Il misterioso libro si scopre essere un manoscritto su commedia e riso, la Poetica di Aristotele, cosparso di una velenosa sostanza che provoca la morte immediata al contatto per impedirne la lettura e la divulgazione. È il monaco Jorge a custodirlo gelosamente, il quale nella fuga da Guglielmo per precludergli l’accesso al libro, rovescia un lume provocando un incendio che divampa nella biblioteca. I due protagonisti, Guglielmo e Adso, riescono a scampare, lasciando l’abbazia presso la quale frate Guglielmo farà ritorno solo molti anni dopo.

L’opera è un romanzo storico che sfrutta l’espediente del manoscritto ritrovato. Alcuni interessanti aspetti della sua stesura sono il fatto che le descrizioni dei personaggi della vicenda siano un omaggio ad Arthur Conan Doyle e al suo celebre personaggio: Sherlock Holmes, che Guglielmo a tratti ricalca nelle vesti di un acuto investigatore. Allo stesso tempo Adso sembra ricordare Watson, desideroso di apprendere l’arguzia del maestro, ma distratto e poco perspicace.
Anche nei luoghi di ambientazione si possono cogliere alcuni rimandi. Lo scriptorium del monastero fa diretto riferimento all’abbazia di San Colombano presso Bobbio, e la biblioteca richiama a tratti quella situata nei pressi dell’abbazia di San Gallo in Svizzera, entrambi poli di rilievo nella cultura bibliotecaria e manoscritta medievale. Un aspetto curioso riguarda il misterioso manoscritto responabile di intrighi e morti: la Poetica aristotelica, infatti l’opera andò perduta secoli addietro, come poteva dunque trovarsi presso la biblioteca? La menzione ad Aristotele è voluta e si lega alla figura di Dante Alighieri e all’impianto tolemaico-aristotelico nel quale lo scrittore fiorentino articola la sua Commedia, infatti di commedia parlava proprio l’opera di Aristotele. Il poema dantesco fa da riferimento per via dei suoi quattro livelli di lettura (letterale, allegorico, morale, anagogico), livelli attraverso i quali può essere letta la stessa opera di Eco; livelli che si adattano ad ogni tipo di lettore e che rendono possibile un superficiale contatto con l’opera fino alla penetrazione nei suoi più profondi significati.
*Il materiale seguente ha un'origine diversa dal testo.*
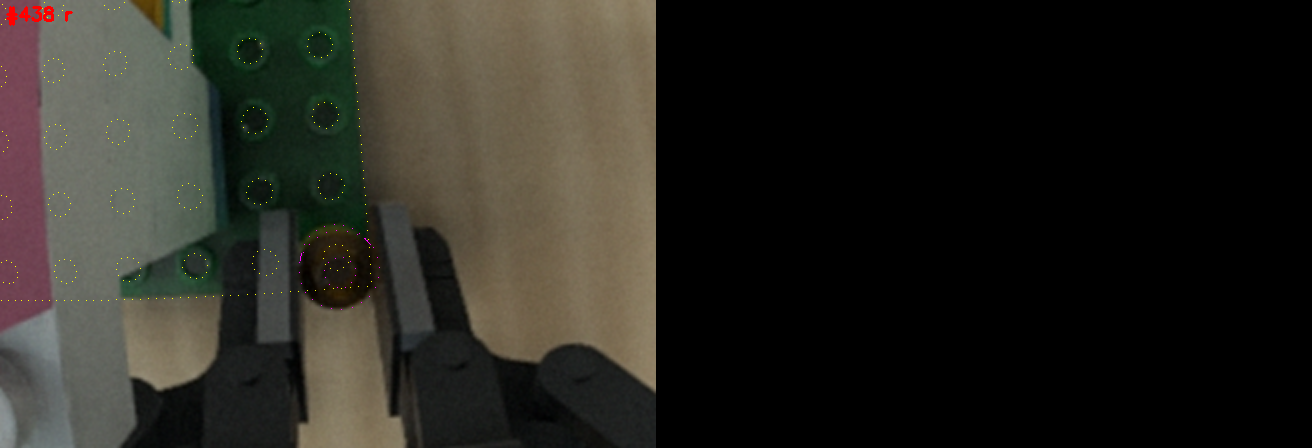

L’opera ripropone infatti a più riprese il complesso tema della costante e onnisciente presenza di Dio nel mondo. Concezione che porta ad una messa in dubbio dell’idea stessa di verità e le sicurezze ad essa legate. Guglielmo affronta una profonda crisi intellettuale nell’interrogarsi su quanto sia determinato e determinabile dalla ragione umana, prima tra tutte la sua, e quanto da Dio, scardinando l’idea stessa di verità. Un apparente sovvertimento d’ordine che si fa metafora degli anni immediatamente precedenti a quelli della stesura del romanzo, i moti sessantottini e la concitata situazione politica degli anni ’70, quasi a fare della riflessione teologica uno strumento di indagine delle dinamiche socio-politiche contemporanee a Eco. Di qui Il nome della rosa, nei tempi degli omicidi della “Rosa Rossa”, come quello di Moro.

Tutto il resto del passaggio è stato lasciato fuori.